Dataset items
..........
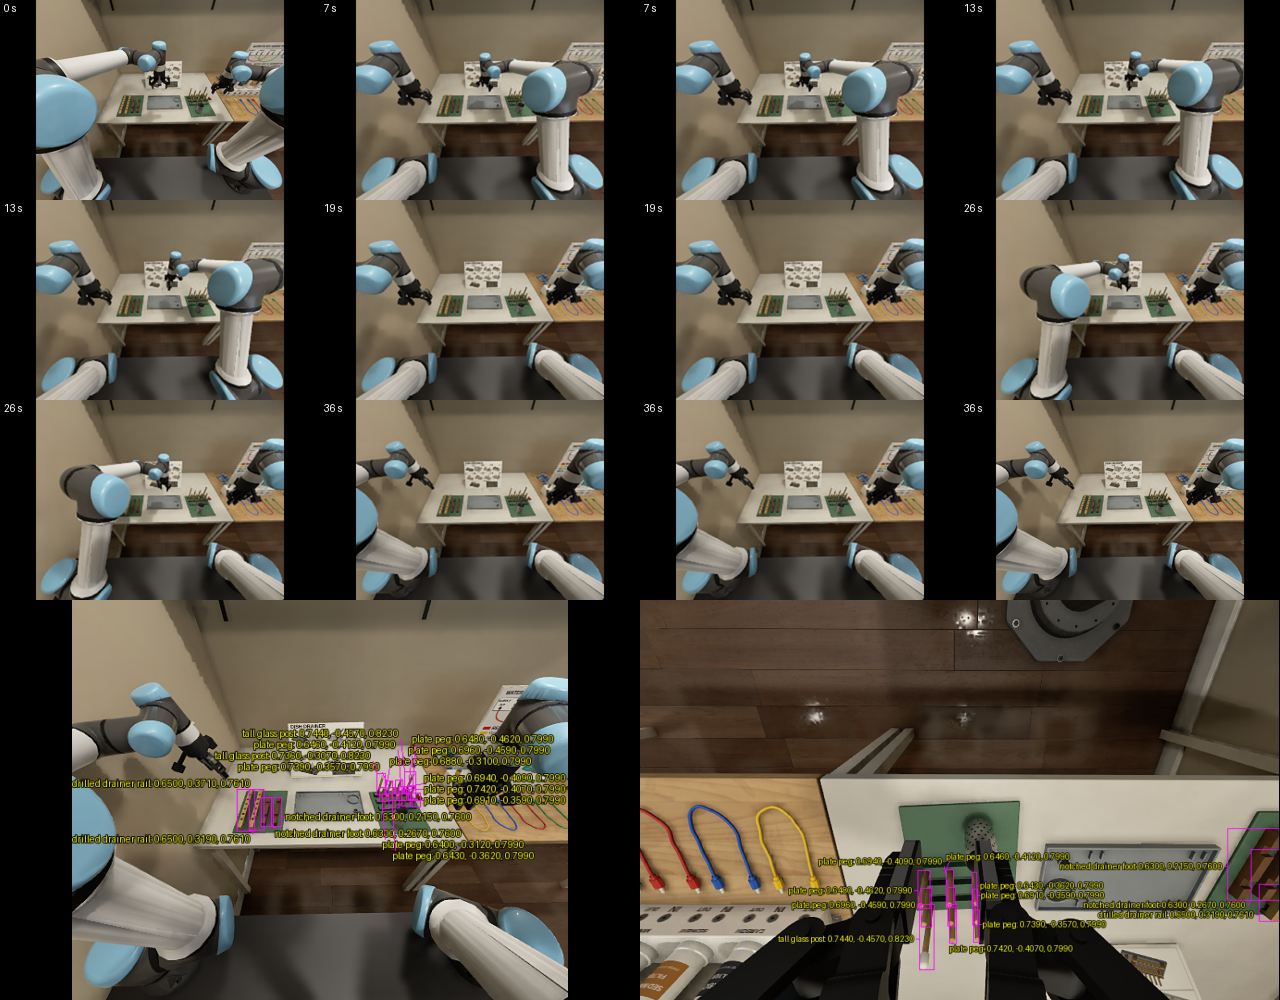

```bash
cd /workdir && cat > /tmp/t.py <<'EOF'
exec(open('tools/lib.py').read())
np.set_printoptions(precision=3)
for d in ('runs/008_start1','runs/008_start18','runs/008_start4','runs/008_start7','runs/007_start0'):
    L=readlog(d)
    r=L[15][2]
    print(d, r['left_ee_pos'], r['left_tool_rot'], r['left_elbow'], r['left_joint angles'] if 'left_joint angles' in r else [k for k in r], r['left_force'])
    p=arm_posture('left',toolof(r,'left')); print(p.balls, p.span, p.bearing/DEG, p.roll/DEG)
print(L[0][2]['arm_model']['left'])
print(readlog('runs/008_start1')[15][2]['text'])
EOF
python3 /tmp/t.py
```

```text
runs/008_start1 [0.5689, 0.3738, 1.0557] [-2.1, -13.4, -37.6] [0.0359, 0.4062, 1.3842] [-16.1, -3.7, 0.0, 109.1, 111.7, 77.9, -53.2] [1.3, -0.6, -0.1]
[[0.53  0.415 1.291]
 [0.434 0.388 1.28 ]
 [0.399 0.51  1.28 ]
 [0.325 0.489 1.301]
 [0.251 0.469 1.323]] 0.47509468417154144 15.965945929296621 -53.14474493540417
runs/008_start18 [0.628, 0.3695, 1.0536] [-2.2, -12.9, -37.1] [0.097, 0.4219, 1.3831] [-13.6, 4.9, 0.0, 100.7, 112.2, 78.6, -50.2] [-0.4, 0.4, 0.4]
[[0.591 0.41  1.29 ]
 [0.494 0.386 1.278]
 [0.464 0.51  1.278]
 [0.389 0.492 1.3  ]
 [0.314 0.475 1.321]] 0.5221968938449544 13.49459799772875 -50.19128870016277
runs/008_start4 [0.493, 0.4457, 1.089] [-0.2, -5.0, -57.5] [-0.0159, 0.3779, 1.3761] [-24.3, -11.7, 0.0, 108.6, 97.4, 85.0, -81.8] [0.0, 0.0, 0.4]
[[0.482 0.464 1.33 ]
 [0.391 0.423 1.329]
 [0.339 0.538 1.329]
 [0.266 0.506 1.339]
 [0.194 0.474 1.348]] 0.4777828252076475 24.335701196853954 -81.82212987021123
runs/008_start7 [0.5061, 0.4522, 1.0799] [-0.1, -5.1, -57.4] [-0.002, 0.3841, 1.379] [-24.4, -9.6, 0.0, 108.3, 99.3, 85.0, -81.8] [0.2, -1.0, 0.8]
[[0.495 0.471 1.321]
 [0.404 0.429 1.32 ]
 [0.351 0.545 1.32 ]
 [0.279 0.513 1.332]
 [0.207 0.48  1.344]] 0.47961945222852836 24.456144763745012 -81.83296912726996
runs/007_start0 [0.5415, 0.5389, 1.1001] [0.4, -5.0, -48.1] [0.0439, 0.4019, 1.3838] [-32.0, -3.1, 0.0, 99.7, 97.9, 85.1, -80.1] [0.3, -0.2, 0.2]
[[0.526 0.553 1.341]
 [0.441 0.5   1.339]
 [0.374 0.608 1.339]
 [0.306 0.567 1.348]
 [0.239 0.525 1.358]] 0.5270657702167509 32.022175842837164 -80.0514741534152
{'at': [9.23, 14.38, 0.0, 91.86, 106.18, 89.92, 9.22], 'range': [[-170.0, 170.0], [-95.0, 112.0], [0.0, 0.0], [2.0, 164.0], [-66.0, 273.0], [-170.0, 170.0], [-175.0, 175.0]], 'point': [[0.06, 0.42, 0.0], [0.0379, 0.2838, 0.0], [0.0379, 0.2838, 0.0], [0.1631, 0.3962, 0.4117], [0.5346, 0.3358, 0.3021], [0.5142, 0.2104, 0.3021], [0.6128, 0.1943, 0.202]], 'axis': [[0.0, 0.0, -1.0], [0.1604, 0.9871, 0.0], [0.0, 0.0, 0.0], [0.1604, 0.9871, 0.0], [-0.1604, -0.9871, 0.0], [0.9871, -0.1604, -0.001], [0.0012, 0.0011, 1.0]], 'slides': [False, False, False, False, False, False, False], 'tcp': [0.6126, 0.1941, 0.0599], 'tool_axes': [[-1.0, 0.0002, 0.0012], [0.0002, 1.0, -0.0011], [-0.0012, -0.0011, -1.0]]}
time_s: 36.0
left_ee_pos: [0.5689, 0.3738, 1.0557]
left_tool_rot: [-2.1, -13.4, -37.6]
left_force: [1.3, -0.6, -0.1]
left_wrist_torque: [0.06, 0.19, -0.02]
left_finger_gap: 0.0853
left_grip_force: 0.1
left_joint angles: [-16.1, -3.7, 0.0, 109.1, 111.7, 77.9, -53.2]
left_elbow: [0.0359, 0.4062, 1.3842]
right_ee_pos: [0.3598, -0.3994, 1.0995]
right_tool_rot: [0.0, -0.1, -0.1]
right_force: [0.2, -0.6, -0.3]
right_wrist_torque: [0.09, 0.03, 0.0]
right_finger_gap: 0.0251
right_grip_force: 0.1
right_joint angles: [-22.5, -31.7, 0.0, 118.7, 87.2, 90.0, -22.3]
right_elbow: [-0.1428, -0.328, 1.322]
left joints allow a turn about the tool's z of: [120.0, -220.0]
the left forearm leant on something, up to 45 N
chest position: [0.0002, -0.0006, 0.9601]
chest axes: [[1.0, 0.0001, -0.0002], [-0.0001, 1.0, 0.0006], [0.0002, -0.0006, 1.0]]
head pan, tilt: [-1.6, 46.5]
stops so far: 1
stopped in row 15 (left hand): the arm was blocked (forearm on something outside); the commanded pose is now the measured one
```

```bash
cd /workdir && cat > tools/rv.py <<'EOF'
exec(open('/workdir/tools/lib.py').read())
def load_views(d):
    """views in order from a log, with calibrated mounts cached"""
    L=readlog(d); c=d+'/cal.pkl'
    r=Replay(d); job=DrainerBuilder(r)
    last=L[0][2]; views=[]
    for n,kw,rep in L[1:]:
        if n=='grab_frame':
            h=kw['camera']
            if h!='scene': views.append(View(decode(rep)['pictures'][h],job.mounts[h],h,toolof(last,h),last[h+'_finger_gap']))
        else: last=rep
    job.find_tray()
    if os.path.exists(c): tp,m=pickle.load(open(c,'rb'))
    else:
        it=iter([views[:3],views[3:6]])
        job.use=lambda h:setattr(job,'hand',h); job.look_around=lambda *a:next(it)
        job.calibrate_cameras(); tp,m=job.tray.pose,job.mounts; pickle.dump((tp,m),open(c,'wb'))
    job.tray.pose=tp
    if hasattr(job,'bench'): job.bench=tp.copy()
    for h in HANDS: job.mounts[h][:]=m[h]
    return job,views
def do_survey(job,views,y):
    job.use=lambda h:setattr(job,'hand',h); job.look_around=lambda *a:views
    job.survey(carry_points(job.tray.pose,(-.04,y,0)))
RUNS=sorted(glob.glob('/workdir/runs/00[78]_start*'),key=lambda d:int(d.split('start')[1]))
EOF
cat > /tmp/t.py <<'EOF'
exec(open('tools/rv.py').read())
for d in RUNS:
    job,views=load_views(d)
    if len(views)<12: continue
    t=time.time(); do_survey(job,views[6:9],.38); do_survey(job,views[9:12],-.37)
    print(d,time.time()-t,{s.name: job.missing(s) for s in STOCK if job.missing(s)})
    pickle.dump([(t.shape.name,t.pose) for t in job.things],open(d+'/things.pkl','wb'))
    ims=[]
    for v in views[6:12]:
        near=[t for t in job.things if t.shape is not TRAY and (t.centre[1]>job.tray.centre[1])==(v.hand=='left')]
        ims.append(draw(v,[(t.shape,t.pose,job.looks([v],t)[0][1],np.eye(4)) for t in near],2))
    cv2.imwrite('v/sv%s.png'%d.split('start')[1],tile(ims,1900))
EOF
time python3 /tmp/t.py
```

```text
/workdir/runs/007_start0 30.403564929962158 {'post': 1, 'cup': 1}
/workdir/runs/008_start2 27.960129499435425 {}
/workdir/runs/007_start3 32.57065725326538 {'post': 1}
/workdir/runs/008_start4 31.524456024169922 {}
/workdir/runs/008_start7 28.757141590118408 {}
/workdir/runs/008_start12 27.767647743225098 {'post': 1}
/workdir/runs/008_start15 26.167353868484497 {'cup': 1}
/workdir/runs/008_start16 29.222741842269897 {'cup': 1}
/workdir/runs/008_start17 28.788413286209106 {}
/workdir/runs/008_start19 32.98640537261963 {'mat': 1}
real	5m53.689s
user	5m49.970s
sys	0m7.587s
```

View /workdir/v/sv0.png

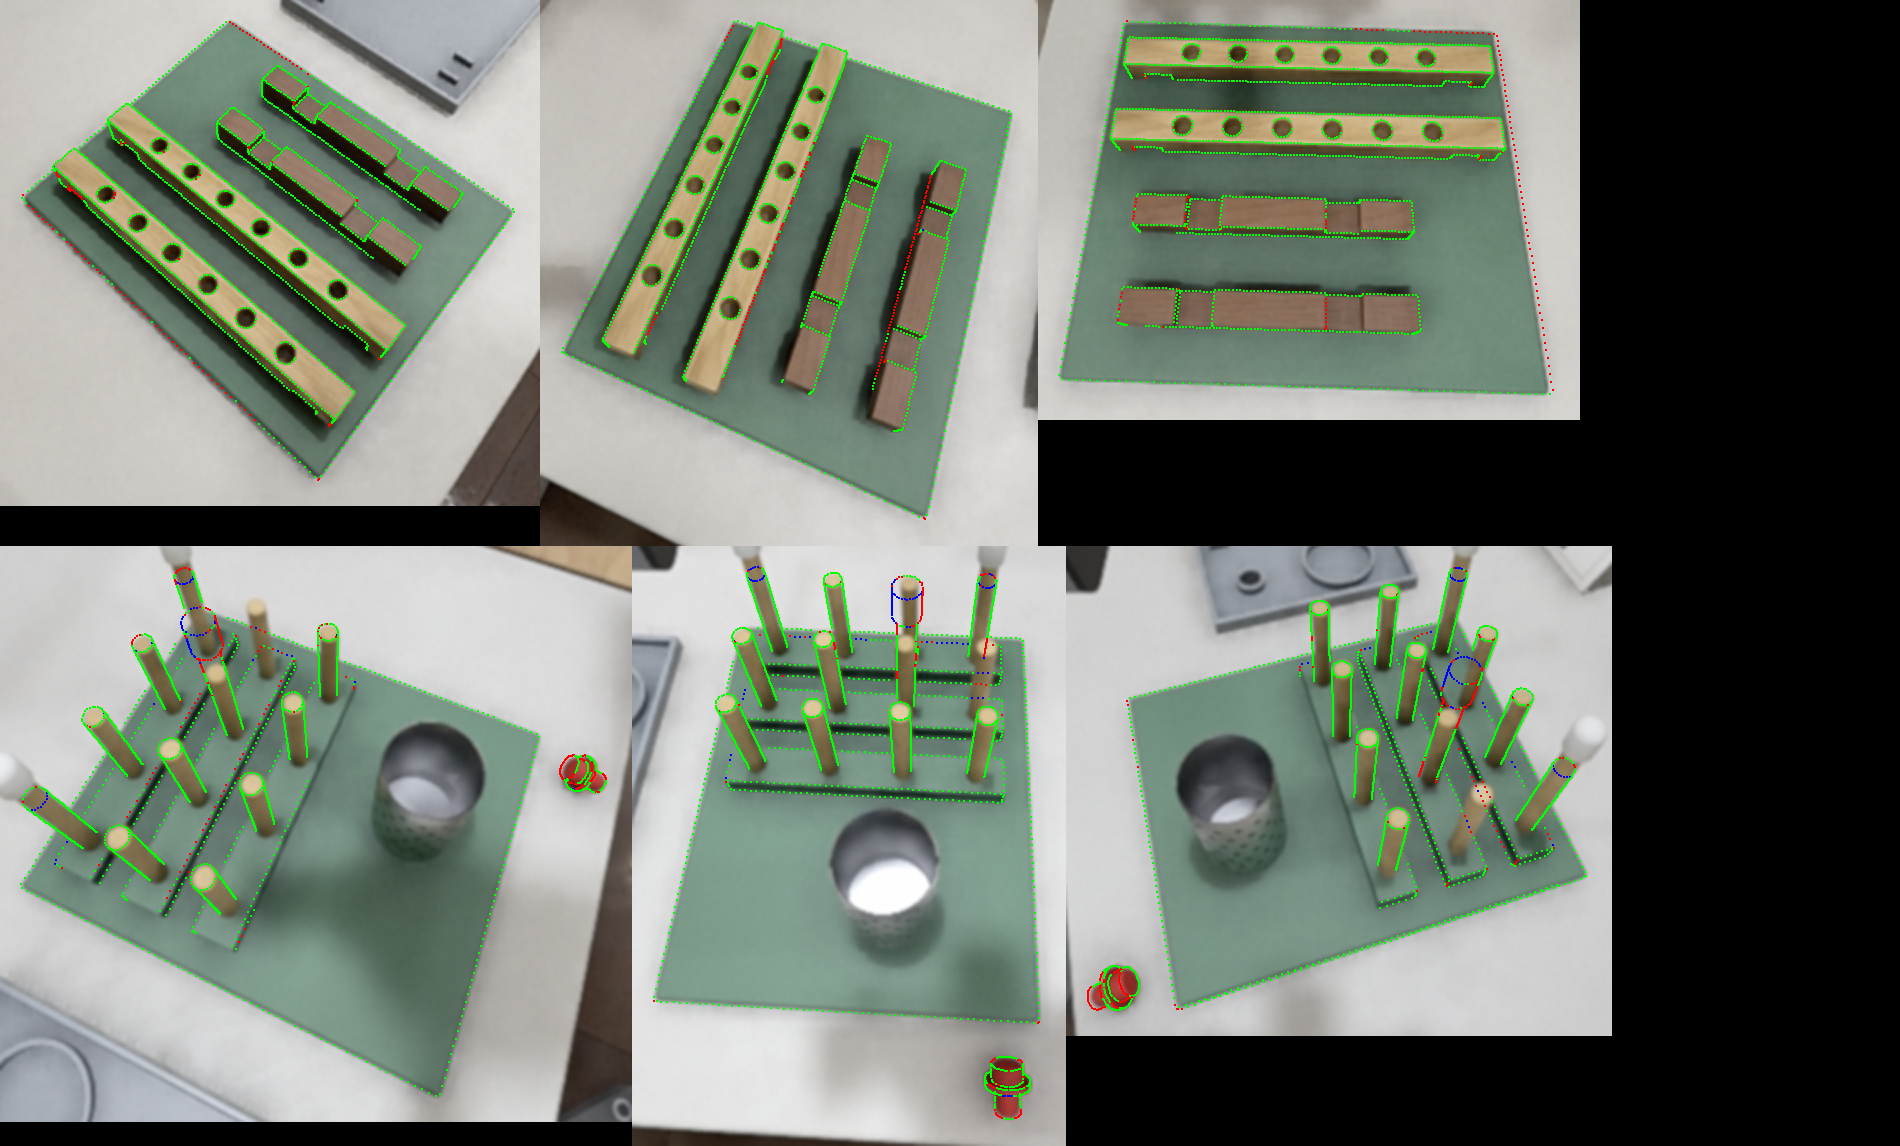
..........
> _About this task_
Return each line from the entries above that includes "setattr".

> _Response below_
        job.use=lambda h:setattr(job,'hand',h); job.look_around=lambda *a:next(it)
    job.use=lambda h:setattr(job,'hand',h); job.look_around=lambda *a:views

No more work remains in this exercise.